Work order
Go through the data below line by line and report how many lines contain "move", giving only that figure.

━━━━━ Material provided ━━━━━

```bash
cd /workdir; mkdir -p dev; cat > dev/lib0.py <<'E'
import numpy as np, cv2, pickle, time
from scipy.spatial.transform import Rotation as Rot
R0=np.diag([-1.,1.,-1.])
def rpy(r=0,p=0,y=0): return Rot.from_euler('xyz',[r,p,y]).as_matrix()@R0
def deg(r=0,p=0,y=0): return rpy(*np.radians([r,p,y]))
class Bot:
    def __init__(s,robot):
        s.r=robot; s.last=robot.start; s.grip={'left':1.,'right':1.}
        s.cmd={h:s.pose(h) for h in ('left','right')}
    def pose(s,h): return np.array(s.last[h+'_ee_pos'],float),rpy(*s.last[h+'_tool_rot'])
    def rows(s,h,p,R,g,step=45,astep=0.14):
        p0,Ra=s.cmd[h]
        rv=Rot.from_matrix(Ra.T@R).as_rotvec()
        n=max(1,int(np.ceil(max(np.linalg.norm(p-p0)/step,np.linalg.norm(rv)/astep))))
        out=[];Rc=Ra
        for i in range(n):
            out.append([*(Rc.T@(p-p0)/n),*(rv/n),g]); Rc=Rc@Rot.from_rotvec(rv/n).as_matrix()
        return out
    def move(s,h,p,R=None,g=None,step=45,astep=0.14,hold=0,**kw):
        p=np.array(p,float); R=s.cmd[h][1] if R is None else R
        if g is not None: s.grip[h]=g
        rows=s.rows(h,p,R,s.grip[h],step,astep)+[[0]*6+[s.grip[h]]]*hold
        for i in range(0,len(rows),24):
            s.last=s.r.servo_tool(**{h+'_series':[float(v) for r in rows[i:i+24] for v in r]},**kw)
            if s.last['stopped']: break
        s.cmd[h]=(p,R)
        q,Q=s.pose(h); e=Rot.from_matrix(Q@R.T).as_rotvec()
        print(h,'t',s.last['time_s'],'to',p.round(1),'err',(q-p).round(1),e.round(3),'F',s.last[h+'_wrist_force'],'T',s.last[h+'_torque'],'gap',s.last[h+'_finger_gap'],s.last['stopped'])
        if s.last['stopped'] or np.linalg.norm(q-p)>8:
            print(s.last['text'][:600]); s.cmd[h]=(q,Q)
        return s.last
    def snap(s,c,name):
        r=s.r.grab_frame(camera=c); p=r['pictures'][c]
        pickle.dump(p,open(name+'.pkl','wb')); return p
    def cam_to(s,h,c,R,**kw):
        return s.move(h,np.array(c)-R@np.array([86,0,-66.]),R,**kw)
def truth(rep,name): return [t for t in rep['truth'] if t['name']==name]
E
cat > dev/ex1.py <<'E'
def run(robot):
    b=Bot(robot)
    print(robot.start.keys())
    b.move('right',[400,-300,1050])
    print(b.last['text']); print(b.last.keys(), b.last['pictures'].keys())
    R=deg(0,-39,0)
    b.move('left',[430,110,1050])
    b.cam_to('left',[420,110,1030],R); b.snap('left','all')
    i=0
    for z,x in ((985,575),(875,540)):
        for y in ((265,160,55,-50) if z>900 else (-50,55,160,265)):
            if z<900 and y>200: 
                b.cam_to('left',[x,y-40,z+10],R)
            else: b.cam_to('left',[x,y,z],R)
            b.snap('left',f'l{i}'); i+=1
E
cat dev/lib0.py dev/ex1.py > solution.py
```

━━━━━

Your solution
4